We asked thoughtful locals why the 1970s left such a lasting imprint on Austin. We received many provocative answers, which we’ll share here first. 

Feel free to send yours to mbarnes@statesman.com

Joe Bryson, “Mr. Inner Sanctum,’ currently president of Real Estate Alliance

In my mind, the “scene” coalesced during that time. In the late 1960s and early ’70s, we became a culture unto ourselves. We were able to elect a mayor and council members. The vast majority of people in this culture came together to protest our involvement in Vietnam.
Inner Sanctum record store Austin TX 1-78

Joe Bryson, Neil Ruttenberg and other staff of Inner Sanctum record store, 1978.

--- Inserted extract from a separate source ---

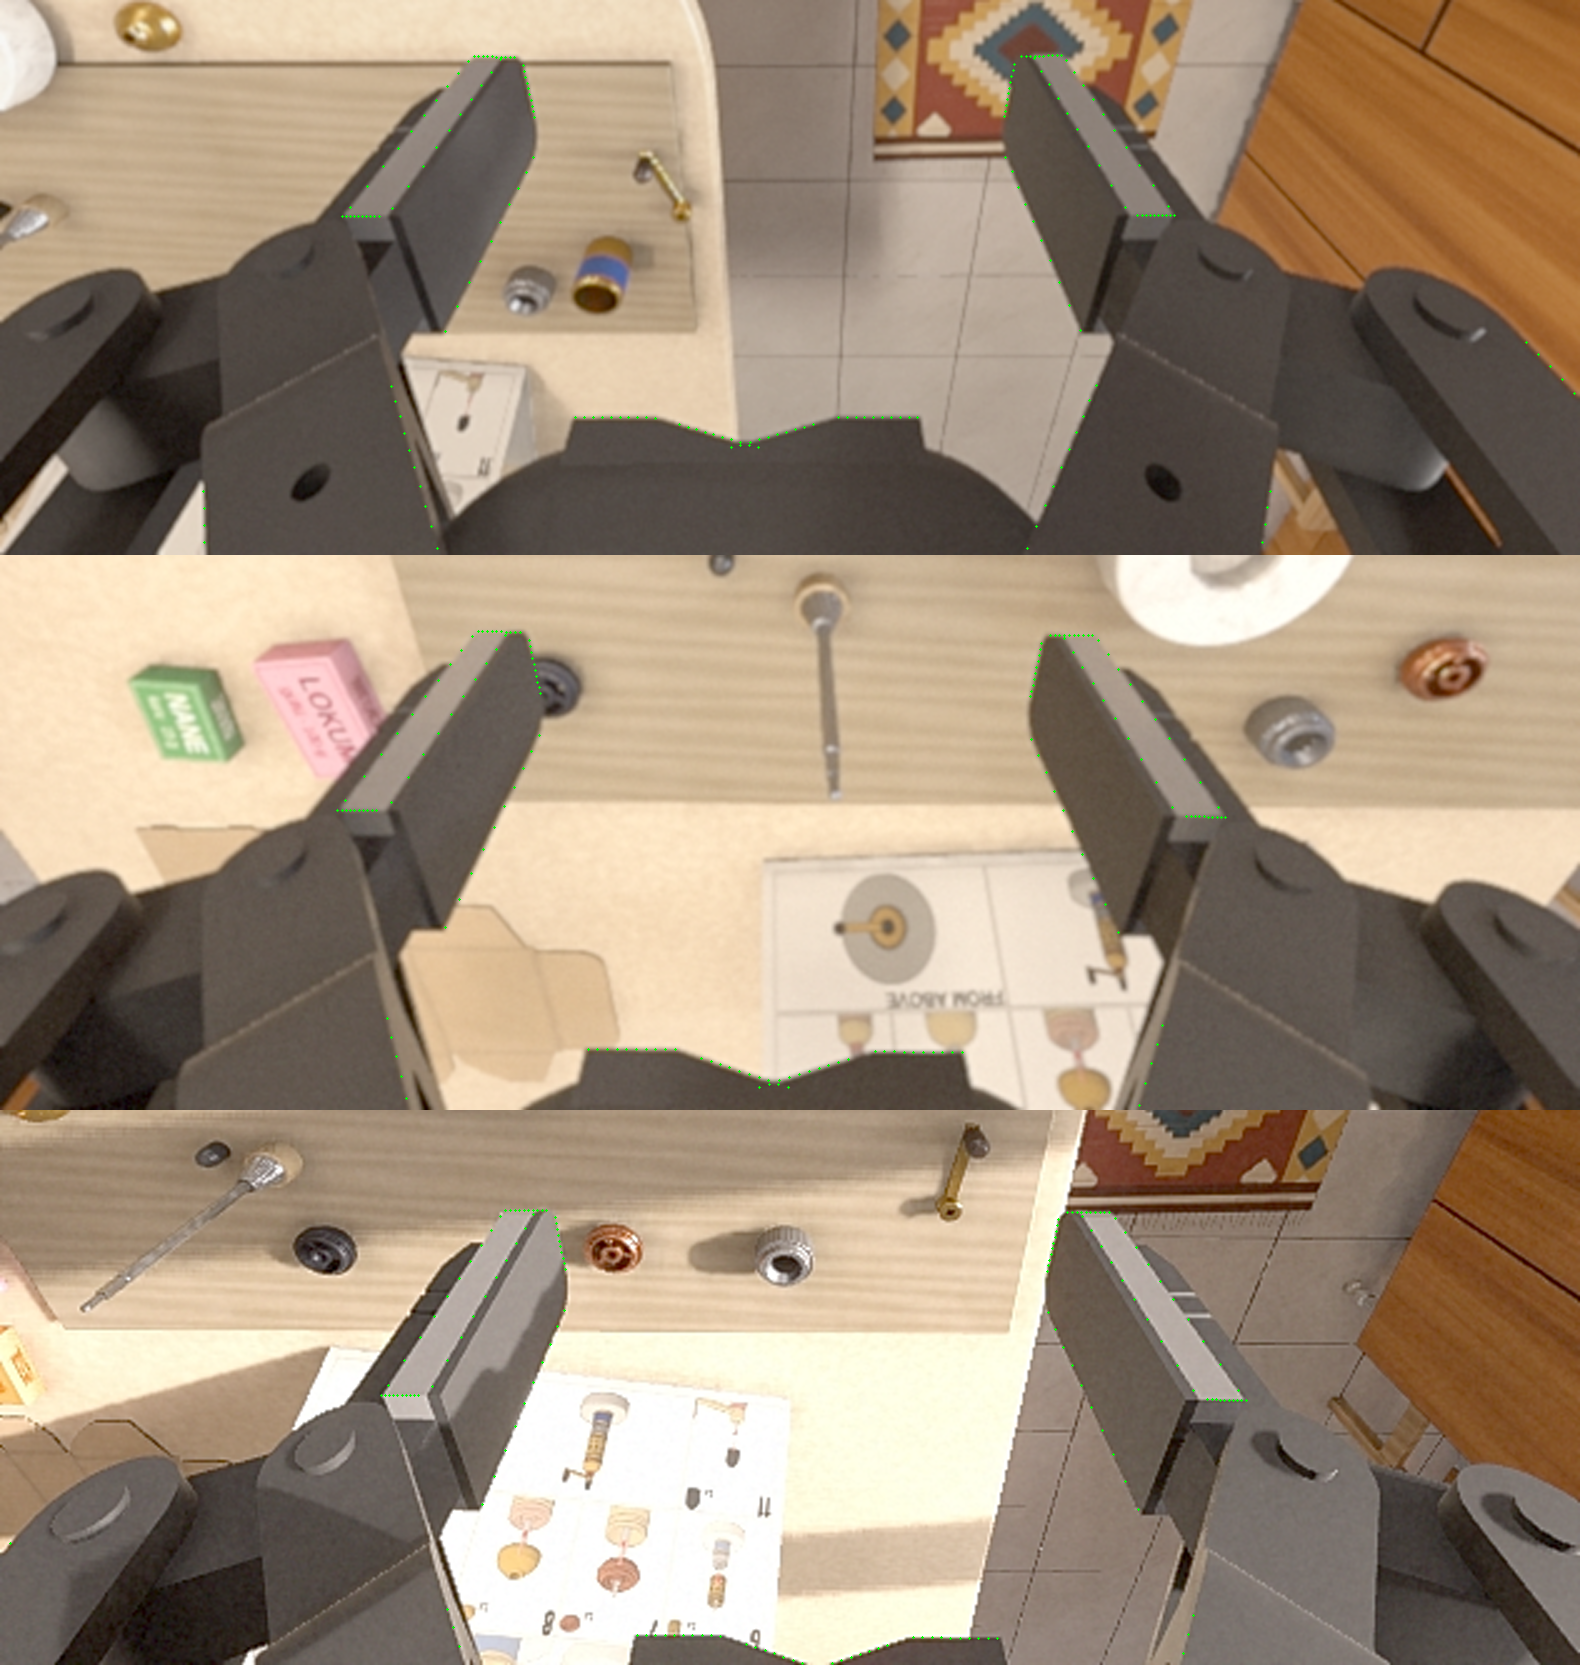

We started and had businesses that catered to us: Armadillo World Headquarters, Whole Earth, Oat Willies, Inner Sanctum, plus the many music clubs that came & went during this time — New Orleans Club, Jade Room, One Knite, Soap Creek, Castle Creek, etc. Print media like the Austin Sun, The Rag, gave it focus Radio like early KLBJ, K98, KUT promoted the music of the day.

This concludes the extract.